= Frank Eastaughffe =

Australian politician (1903–1976)

Francis Eric Eastaughffe (pronounced EAST-off) (18 August 1903 – 18 October 1976) was a long-serving politician in Childers, Queensland, Australia.

== Early life ==
He was born on the outskirts of the town as the youngest of 17 children (two of whom died at birth). After his marriage to Mary (Molly) Carrigg in 1928, they settled on his father's 3500 acre property called Retreat, (later renamed Gigoom when it became a rural post office), about 10 mi from Childers. Frank, by then a butcher, ran the farm with beef and dairy cattle. He later worked at the local sugar mill as an engineer and was the Australian Workers' Union representative.

== Politics ==
He had a long-term interest in politics and served for 35 years on the Isis Shire council for eleven terms from 1936 until 1970. He was shire chairman (a position comparable to mayor) for seven terms, from 1949 till 1970, making him the longest serving chairman of the Isis Shire. He lost the 1970 election to Alf Plath, and retired from politics.
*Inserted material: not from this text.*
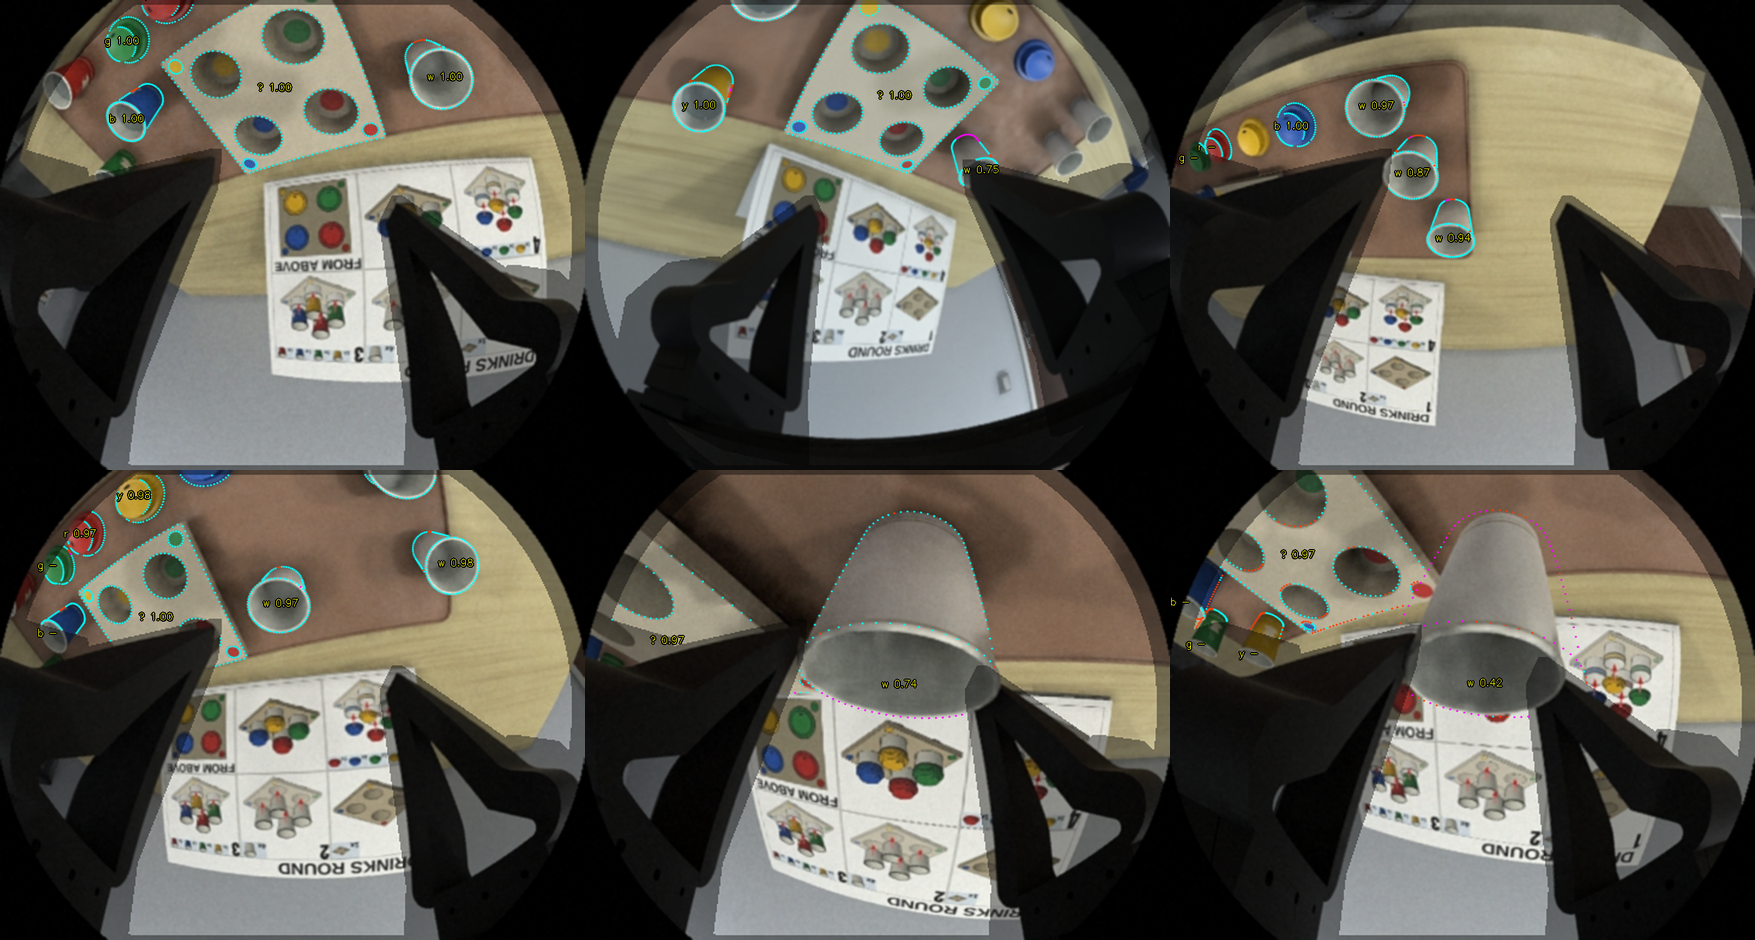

In 1953, he was awarded the Coronation Medal for services to local authority, and in 1959 he hosted a civic reception for Princess Alexandra of Kent on her royal tour of Australia.

He attempted to enter the Legislative Assembly of Queensland at various elections on behalf of the Labor Party but was unsuccessful, and he remained in local politics until 1970.

== Later life ==
He died of leukaemia in Childers Hospital on 18 October 1976.

Frank Eastaughffe was a grandson of Charles Douglas Eastaughffe, former chief constable of Dalby, and a son of Alexander Eastaughffe, a previous Isis Shire chairman.